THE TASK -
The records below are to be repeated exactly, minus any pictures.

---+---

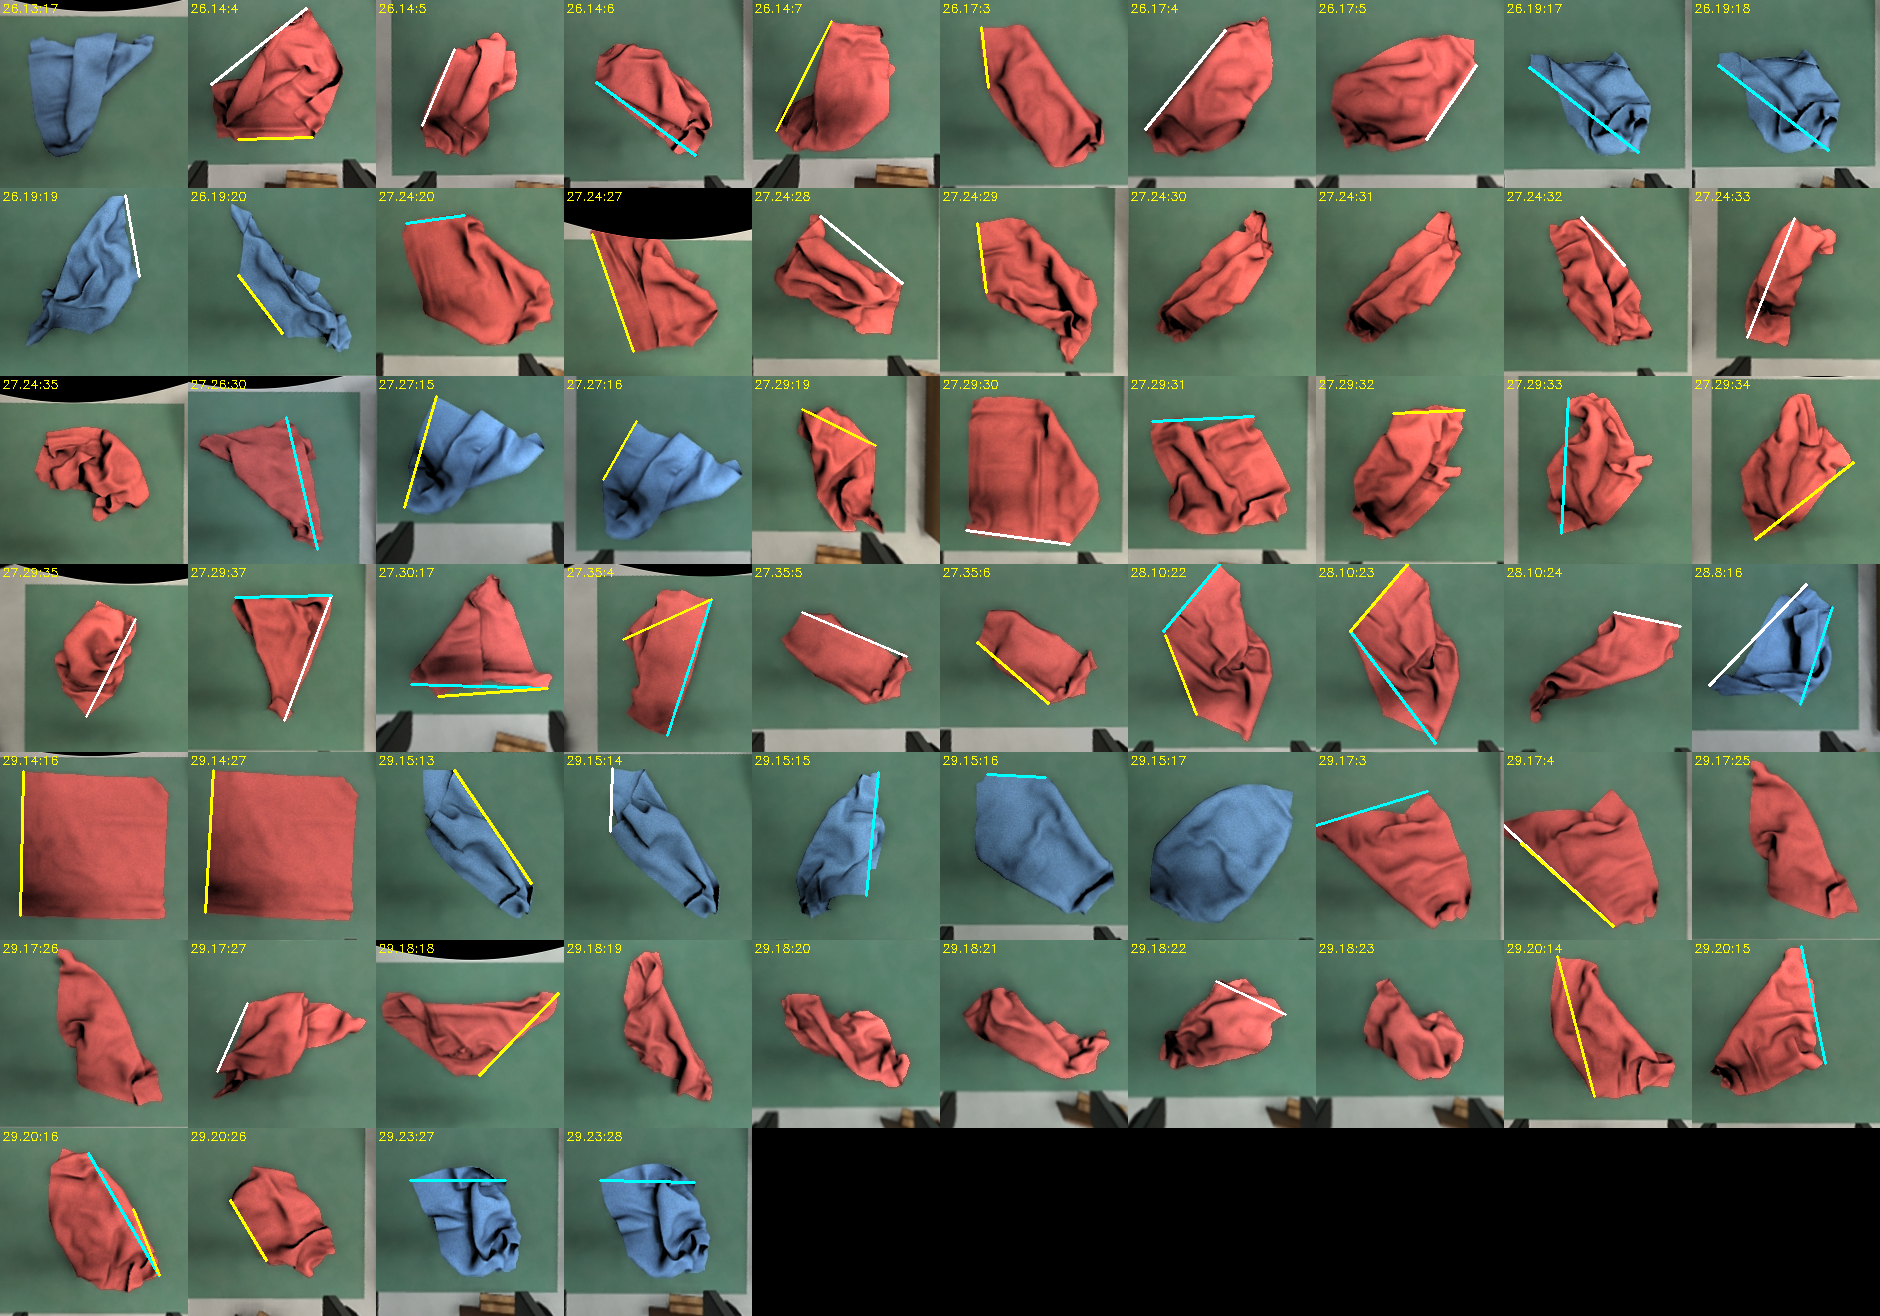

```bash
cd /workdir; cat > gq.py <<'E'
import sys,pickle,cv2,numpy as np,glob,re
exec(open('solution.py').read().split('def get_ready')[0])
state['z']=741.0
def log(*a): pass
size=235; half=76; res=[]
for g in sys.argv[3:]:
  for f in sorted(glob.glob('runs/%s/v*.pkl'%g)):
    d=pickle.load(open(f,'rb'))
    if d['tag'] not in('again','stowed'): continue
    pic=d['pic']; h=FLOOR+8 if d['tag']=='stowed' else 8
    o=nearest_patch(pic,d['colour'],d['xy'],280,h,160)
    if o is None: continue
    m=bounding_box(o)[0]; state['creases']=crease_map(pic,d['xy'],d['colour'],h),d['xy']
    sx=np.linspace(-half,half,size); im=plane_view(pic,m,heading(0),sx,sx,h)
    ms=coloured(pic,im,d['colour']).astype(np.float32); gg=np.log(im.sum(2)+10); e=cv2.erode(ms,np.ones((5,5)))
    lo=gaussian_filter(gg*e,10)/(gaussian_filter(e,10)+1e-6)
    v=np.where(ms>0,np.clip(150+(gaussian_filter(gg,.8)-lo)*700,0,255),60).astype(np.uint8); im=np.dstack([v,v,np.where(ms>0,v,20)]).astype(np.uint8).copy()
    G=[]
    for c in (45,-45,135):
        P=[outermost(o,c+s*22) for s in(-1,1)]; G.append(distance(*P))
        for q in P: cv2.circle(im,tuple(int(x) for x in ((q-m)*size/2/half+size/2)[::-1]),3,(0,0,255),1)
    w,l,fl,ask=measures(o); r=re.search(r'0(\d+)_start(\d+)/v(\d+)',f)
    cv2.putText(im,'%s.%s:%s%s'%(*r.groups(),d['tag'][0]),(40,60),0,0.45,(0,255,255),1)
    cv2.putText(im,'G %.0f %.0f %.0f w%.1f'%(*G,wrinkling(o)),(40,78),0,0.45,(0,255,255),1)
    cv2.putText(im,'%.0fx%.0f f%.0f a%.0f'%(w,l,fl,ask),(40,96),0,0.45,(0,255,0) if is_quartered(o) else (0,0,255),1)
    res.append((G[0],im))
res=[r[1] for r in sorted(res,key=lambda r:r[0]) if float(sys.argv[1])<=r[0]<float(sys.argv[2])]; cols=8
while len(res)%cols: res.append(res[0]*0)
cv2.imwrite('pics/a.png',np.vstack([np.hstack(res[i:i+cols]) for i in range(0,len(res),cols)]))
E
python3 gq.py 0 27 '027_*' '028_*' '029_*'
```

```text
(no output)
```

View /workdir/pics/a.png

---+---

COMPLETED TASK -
```bash
cd /workdir; cat > gq.py <<'E'
import sys,pickle,cv2,numpy as np,glob,re
exec(open('solution.py').read().split('def get_ready')[0])
state['z']=741.0
def log(*a): pass
size=235; half=76; res=[]
for g in sys.argv[3:]:
  for f in sorted(glob.glob('runs/%s/v*.pkl'%g)):
    d=pickle.load(open(f,'rb'))
    if d['tag'] not in('again','stowed'): continue
    pic=d['pic']; h=FLOOR+8 if d['tag']=='stowed' else 8
    o=nearest_patch(pic,d['colour'],d['xy'],280,h,160)
    if o is None: continue
    m=bounding_box(o)[0]; state['creases']=crease_map(pic,d['xy'],d['colour'],h),d['xy']
    sx=np.linspace(-half,half,size); im=plane_view(pic,m,heading(0),sx,sx,h)
    ms=coloured(pic,im,d['colour']).astype(np.float32); gg=np.log(im.sum(2)+10); e=cv2.erode(ms,np.ones((5,5)))
    lo=gaussian_filter(gg*e,10)/(gaussian_filter(e,10)+1e-6)
    v=np.where(ms>0,np.clip(150+(gaussian_filter(gg,.8)-lo)*700,0,255),60).astype(np.uint8); im=np.dstack([v,v,np.where(ms>0,v,20)]).astype(np.uint8).copy()
    G=[]
    for c in (45,-45,135):
        P=[outermost(o,c+s*22) for s in(-1,1)]; G.append(distance(*P))
        for q in P: cv2.circle(im,tuple(int(x) for x in ((q-m)*size/2/half+size/2)[::-1]),3,(0,0,255),1)
    w,l,fl,ask=measures(o); r=re.search(r'0(\d+)_start(\d+)/v(\d+)',f)
    cv2.putText(im,'%s.%s:%s%s'%(*r.groups(),d['tag'][0]),(40,60),0,0.45,(0,255,255),1)
    cv2.putText(im,'G %.0f %.0f %.0f w%.1f'%(*G,wrinkling(o)),(40,78),0,0.45,(0,255,255),1)
    cv2.putText(im,'%.0fx%.0f f%.0f a%.0f'%(w,l,fl,ask),(40,96),0,0.45,(0,255,0) if is_quartered(o) else (0,0,255),1)
    res.append((G[0],im))
res=[r[1] for r in sorted(res,key=lambda r:r[0]) if float(sys.argv[1])<=r[0]<float(sys.argv[2])]; cols=8
while len(res)%cols: res.append(res[0]*0)
cv2.imwrite('pics/a.png',np.vstack([np.hstack(res[i:i+cols]) for i in range(0,len(res),cols)]))
E
python3 gq.py 0 27 '027_*' '028_*' '029_*'
```

```text
(no output)
```

View /workdir/pics/a.png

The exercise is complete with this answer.